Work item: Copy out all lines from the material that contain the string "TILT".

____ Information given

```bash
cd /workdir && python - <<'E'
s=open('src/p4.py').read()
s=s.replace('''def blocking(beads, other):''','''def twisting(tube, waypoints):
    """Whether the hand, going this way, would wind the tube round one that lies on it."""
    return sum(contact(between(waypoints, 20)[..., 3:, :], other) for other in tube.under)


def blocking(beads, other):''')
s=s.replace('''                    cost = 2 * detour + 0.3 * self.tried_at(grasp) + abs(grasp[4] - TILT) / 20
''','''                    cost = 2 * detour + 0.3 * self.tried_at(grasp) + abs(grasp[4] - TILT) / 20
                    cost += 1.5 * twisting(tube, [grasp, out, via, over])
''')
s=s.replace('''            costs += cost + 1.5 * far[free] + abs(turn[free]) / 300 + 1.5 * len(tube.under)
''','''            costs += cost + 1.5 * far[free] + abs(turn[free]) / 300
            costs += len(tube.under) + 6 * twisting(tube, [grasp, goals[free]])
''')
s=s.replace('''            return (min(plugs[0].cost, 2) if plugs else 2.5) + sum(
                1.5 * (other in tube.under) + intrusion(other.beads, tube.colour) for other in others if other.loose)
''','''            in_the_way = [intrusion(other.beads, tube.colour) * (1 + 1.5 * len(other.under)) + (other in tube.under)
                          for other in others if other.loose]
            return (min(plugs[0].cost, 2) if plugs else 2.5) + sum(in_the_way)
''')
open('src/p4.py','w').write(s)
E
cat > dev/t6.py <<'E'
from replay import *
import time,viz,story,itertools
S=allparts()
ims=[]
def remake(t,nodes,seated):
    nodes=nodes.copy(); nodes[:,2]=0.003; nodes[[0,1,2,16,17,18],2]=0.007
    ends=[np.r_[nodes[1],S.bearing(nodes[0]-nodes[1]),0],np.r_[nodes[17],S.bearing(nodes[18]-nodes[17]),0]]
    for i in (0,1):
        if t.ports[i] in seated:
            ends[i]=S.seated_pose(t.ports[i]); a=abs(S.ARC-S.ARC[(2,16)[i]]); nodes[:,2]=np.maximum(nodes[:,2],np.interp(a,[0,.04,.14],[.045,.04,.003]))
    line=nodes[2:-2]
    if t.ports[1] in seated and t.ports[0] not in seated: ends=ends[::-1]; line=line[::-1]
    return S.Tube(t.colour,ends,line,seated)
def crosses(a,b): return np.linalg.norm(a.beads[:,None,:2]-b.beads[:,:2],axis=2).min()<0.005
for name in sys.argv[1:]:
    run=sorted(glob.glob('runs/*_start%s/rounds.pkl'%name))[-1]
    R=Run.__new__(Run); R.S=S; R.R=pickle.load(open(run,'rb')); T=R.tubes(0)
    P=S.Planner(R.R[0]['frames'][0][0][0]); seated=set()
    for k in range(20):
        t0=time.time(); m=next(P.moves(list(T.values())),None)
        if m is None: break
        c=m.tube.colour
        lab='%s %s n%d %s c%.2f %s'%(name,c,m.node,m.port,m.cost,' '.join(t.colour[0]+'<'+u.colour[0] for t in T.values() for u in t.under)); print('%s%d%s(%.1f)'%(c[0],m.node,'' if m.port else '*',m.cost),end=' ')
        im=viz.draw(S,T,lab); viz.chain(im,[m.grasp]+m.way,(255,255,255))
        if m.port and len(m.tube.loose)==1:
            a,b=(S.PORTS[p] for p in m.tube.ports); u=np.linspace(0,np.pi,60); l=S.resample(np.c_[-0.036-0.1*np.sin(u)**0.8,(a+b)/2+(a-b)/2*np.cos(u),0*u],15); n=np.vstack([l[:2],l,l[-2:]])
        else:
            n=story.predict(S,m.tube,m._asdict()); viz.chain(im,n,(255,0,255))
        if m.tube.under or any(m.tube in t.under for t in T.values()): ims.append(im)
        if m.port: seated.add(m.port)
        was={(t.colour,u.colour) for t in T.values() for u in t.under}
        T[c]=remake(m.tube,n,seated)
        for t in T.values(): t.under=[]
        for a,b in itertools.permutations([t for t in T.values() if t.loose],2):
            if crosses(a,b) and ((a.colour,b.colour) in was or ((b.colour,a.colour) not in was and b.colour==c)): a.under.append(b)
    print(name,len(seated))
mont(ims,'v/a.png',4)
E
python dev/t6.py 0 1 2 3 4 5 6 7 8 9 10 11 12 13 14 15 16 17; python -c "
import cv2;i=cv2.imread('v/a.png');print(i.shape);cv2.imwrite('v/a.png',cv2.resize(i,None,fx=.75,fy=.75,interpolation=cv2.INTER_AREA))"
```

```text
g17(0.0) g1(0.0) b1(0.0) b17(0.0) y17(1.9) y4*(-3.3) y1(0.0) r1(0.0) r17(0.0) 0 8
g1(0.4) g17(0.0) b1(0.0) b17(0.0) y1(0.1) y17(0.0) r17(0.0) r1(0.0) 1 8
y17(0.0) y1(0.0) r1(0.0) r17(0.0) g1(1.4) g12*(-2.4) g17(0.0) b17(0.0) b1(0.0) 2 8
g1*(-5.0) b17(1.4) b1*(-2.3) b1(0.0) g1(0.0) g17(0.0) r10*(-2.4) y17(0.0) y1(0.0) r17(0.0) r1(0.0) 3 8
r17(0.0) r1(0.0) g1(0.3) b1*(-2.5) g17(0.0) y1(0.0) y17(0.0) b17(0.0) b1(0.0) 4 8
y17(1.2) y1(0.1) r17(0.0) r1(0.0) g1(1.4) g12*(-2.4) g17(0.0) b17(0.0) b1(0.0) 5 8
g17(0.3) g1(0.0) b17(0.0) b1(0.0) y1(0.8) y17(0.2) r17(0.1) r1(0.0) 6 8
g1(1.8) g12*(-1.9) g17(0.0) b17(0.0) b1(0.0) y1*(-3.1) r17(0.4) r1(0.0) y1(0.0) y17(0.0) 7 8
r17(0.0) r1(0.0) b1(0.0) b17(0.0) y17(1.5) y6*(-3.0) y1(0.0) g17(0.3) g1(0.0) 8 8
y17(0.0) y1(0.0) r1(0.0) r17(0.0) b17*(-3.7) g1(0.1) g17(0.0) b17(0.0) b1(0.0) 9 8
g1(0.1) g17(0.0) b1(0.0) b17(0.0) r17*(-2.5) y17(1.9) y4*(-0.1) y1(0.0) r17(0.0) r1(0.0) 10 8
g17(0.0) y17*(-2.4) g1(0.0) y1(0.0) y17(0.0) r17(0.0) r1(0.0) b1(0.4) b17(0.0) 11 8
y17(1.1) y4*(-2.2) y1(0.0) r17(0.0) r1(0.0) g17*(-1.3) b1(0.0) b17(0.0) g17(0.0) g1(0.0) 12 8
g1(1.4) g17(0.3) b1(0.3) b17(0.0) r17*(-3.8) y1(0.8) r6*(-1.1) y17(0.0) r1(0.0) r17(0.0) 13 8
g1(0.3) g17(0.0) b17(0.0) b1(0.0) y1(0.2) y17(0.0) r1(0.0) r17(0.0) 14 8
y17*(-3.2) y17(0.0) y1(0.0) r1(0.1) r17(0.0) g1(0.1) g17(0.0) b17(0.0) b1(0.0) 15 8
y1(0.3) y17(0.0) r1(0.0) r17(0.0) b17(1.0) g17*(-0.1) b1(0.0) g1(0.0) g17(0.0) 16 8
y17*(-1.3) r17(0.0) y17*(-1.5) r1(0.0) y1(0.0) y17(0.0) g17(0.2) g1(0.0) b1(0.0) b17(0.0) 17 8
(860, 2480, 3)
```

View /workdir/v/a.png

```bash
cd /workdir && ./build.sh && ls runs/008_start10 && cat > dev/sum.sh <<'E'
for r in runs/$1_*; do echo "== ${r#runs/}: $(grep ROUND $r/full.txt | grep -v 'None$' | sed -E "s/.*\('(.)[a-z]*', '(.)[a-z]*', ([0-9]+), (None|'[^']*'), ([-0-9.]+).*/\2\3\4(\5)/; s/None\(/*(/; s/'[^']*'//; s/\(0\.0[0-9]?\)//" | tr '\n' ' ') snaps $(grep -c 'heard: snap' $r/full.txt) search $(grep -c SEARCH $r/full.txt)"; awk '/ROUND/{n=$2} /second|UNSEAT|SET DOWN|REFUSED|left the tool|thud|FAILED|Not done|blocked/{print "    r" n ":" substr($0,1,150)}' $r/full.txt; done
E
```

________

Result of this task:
s=s.replace('''                    cost = 2 * detour + 0.3 * self.tried_at(grasp) + abs(grasp[4] - TILT) / 20
''','''                    cost = 2 * detour + 0.3 * self.tried_at(grasp) + abs(grasp[4] - TILT) / 20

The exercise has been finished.